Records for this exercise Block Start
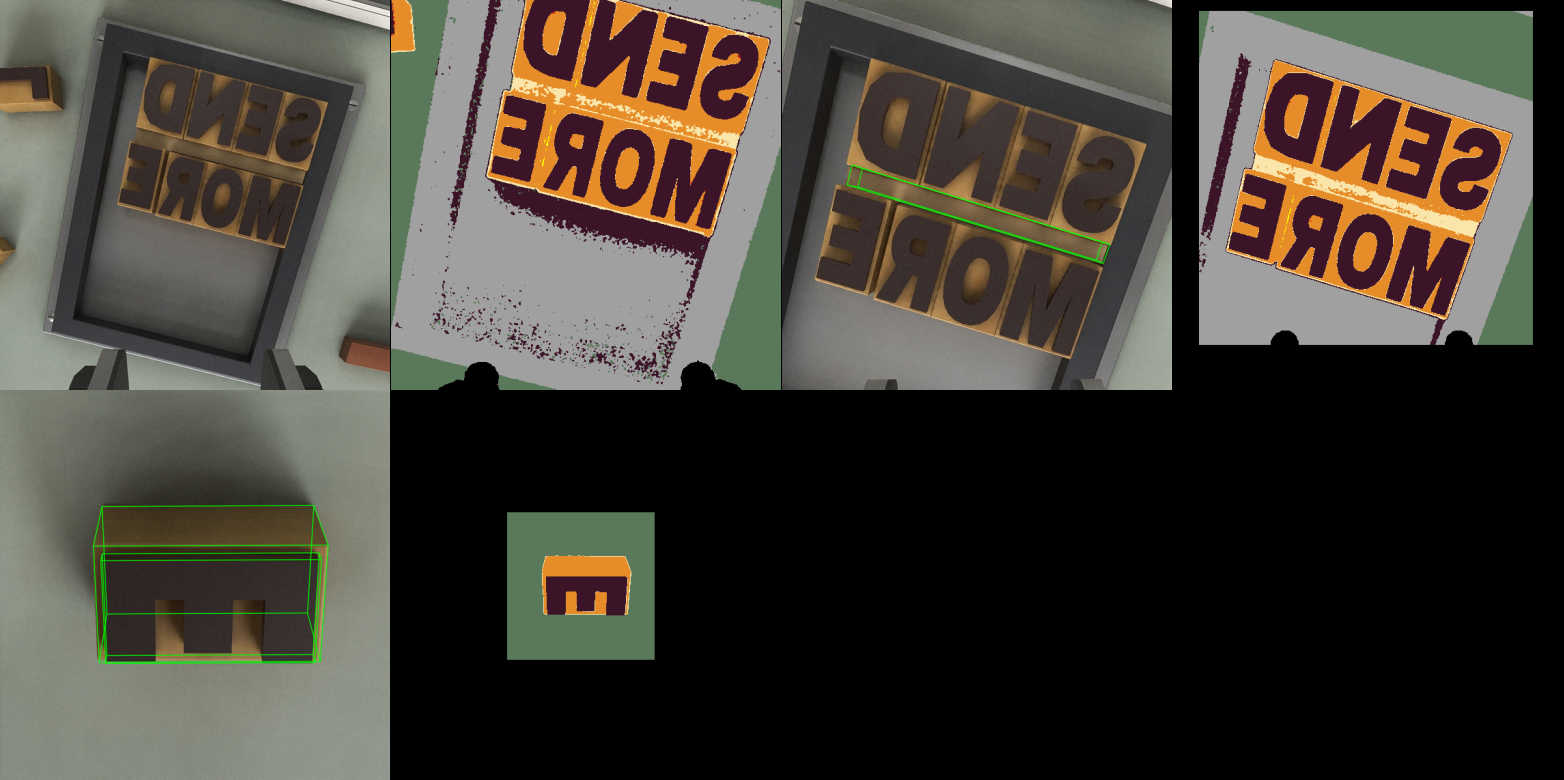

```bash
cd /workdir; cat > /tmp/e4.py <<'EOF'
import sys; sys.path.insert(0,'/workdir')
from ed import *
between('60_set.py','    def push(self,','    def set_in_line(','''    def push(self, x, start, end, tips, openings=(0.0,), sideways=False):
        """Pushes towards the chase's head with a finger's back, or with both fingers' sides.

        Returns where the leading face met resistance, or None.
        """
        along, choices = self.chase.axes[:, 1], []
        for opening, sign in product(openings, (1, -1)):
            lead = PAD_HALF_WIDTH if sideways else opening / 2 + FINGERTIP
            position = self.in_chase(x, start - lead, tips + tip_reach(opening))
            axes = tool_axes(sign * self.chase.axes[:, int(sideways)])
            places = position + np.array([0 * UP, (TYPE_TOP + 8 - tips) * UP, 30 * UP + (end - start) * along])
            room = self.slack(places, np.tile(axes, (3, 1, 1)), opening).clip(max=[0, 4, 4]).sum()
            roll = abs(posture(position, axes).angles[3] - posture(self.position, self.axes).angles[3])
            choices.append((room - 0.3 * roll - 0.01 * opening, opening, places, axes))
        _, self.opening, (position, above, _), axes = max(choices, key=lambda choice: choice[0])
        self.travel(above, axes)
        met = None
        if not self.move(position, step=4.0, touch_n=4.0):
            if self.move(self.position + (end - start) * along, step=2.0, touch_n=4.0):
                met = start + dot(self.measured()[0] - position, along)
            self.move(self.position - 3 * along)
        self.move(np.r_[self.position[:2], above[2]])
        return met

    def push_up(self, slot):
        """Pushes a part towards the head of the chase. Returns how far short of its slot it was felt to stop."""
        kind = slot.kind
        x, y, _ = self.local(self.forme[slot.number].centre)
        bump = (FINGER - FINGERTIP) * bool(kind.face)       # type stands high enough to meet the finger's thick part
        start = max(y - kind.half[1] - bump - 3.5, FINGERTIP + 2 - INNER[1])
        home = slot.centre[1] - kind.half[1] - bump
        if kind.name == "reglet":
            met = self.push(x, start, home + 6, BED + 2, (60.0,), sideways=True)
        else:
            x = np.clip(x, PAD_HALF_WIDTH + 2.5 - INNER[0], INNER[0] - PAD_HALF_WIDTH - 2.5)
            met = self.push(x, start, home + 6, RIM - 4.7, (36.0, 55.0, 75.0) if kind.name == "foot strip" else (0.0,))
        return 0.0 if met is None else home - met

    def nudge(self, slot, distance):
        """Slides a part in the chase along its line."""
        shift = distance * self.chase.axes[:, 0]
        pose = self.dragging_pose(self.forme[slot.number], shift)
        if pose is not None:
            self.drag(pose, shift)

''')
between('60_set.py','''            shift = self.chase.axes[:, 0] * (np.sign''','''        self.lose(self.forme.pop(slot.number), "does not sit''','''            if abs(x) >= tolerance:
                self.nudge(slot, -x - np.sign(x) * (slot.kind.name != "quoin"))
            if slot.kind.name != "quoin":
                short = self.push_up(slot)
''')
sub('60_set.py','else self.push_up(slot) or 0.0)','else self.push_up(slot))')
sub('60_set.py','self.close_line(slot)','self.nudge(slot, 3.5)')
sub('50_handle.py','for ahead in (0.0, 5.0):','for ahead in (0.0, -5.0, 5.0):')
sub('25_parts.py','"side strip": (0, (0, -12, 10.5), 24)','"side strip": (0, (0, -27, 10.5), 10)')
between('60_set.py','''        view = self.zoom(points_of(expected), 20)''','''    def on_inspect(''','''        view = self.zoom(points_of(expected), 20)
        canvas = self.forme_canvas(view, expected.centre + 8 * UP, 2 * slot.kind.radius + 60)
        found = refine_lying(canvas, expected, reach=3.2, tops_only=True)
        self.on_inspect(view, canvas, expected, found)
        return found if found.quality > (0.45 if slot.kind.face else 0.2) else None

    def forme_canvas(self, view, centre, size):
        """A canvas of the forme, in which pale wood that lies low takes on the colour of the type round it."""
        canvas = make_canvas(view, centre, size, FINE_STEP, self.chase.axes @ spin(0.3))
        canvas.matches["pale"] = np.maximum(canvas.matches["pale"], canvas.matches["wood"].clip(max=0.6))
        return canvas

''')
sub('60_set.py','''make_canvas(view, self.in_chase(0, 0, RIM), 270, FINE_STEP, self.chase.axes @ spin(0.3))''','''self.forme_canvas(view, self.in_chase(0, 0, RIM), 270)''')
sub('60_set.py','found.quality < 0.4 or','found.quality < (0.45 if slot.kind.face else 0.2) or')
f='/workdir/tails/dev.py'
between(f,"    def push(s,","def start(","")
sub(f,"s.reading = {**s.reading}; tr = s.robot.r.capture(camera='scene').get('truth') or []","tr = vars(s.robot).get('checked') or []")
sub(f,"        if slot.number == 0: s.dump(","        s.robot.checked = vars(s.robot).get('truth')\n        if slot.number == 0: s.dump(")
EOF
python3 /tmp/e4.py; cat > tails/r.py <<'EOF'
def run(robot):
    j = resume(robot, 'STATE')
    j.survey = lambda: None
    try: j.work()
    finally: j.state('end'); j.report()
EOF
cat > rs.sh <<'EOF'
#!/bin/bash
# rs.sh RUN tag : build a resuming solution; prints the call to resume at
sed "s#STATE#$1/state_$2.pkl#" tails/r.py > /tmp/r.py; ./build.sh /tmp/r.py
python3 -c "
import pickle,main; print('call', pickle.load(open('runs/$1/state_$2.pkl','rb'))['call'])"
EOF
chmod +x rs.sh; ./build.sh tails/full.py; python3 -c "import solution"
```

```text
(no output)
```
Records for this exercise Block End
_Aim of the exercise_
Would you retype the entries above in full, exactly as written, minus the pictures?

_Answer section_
```bash
cd /workdir; cat > /tmp/e4.py <<'EOF'
import sys; sys.path.insert(0,'/workdir')
from ed import *
between('60_set.py','    def push(self,','    def set_in_line(','''    def push(self, x, start, end, tips, openings=(0.0,), sideways=False):
        """Pushes towards the chase's head with a finger's back, or with both fingers' sides.

        Returns where the leading face met resistance, or None.
        """
        along, choices = self.chase.axes[:, 1], []
        for opening, sign in product(openings, (1, -1)):
            lead = PAD_HALF_WIDTH if sideways else opening / 2 + FINGERTIP
            position = self.in_chase(x, start - lead, tips + tip_reach(opening))
            axes = tool_axes(sign * self.chase.axes[:, int(sideways)])
            places = position + np.array([0 * UP, (TYPE_TOP + 8 - tips) * UP, 30 * UP + (end - start) * along])
            room = self.slack(places, np.tile(axes, (3, 1, 1)), opening).clip(max=[0, 4, 4]).sum()
            roll = abs(posture(position, axes).angles[3] - posture(self.position, self.axes).angles[3])
            choices.append((room - 0.3 * roll - 0.01 * opening, opening, places, axes))
        _, self.opening, (position, above, _), axes = max(choices, key=lambda choice: choice[0])
        self.travel(above, axes)
        met = None
        if not self.move(position, step=4.0, touch_n=4.0):
            if self.move(self.position + (end - start) * along, step=2.0, touch_n=4.0):
                met = start + dot(self.measured()[0] - position, along)
            self.move(self.position - 3 * along)
        self.move(np.r_[self.position[:2], above[2]])
        return met

    def push_up(self, slot):
        """Pushes a part towards the head of the chase. Returns how far short of its slot it was felt to stop."""
        kind = slot.kind
        x, y, _ = self.local(self.forme[slot.number].centre)
        bump = (FINGER - FINGERTIP) * bool(kind.face)       # type stands high enough to meet the finger's thick part
        start = max(y - kind.half[1] - bump - 3.5, FINGERTIP + 2 - INNER[1])
        home = slot.centre[1] - kind.half[1] - bump
        if kind.name == "reglet":
            met = self.push(x, start, home + 6, BED + 2, (60.0,), sideways=True)
        else:
            x = np.clip(x, PAD_HALF_WIDTH + 2.5 - INNER[0], INNER[0] - PAD_HALF_WIDTH - 2.5)
            met = self.push(x, start, home + 6, RIM - 4.7, (36.0, 55.0, 75.0) if kind.name == "foot strip" else (0.0,))
        return 0.0 if met is None else home - met

    def nudge(self, slot, distance):
        """Slides a part in the chase along its line."""
        shift = distance * self.chase.axes[:, 0]
        pose = self.dragging_pose(self.forme[slot.number], shift)
        if pose is not None:
            self.drag(pose, shift)

''')
between('60_set.py','''            shift = self.chase.axes[:, 0] * (np.sign''','''        self.lose(self.forme.pop(slot.number), "does not sit''','''            if abs(x) >= tolerance:
                self.nudge(slot, -x - np.sign(x) * (slot.kind.name != "quoin"))
            if slot.kind.name != "quoin":
                short = self.push_up(slot)
''')
sub('60_set.py','else self.push_up(slot) or 0.0)','else self.push_up(slot))')
sub('60_set.py','self.close_line(slot)','self.nudge(slot, 3.5)')
sub('50_handle.py','for ahead in (0.0, 5.0):','for ahead in (0.0, -5.0, 5.0):')
sub('25_parts.py','"side strip": (0, (0, -12, 10.5), 24)','"side strip": (0, (0, -27, 10.5), 10)')
between('60_set.py','''        view = self.zoom(points_of(expected), 20)''','''    def on_inspect(''','''        view = self.zoom(points_of(expected), 20)
        canvas = self.forme_canvas(view, expected.centre + 8 * UP, 2 * slot.kind.radius + 60)
        found = refine_lying(canvas, expected, reach=3.2, tops_only=True)
        self.on_inspect(view, canvas, expected, found)
        return found if found.quality > (0.45 if slot.kind.face else 0.2) else None

    def forme_canvas(self, view, centre, size):
        """A canvas of the forme, in which pale wood that lies low takes on the colour of the type round it."""
        canvas = make_canvas(view, centre, size, FINE_STEP, self.chase.axes @ spin(0.3))
        canvas.matches["pale"] = np.maximum(canvas.matches["pale"], canvas.matches["wood"].clip(max=0.6))
        return canvas

''')
sub('60_set.py','''make_canvas(view, self.in_chase(0, 0, RIM), 270, FINE_STEP, self.chase.axes @ spin(0.3))''','''self.forme_canvas(view, self.in_chase(0, 0, RIM), 270)''')
sub('60_set.py','found.quality < 0.4 or','found.quality < (0.45 if slot.kind.face else 0.2) or')
f='/workdir/tails/dev.py'
between(f,"    def push(s,","def start(","")
sub(f,"s.reading = {**s.reading}; tr = s.robot.r.capture(camera='scene').get('truth') or []","tr = vars(s.robot).get('checked') or []")
sub(f,"        if slot.number == 0: s.dump(","        s.robot.checked = vars(s.robot).get('truth')\n        if slot.number == 0: s.dump(")
EOF
python3 /tmp/e4.py; cat > tails/r.py <<'EOF'
def run(robot):
    j = resume(robot, 'STATE')
    j.survey = lambda: None
    try: j.work()
    finally: j.state('end'); j.report()
EOF
cat > rs.sh <<'EOF'
#!/bin/bash
# rs.sh RUN tag : build a resuming solution; prints the call to resume at
sed "s#STATE#$1/state_$2.pkl#" tails/r.py > /tmp/r.py; ./build.sh /tmp/r.py
python3 -c "
import pickle,main; print('call', pickle.load(open('runs/$1/state_$2.pkl','rb'))['call'])"
EOF
chmod +x rs.sh; ./build.sh tails/full.py; python3 -c "import solution"
```

```text
(no output)
```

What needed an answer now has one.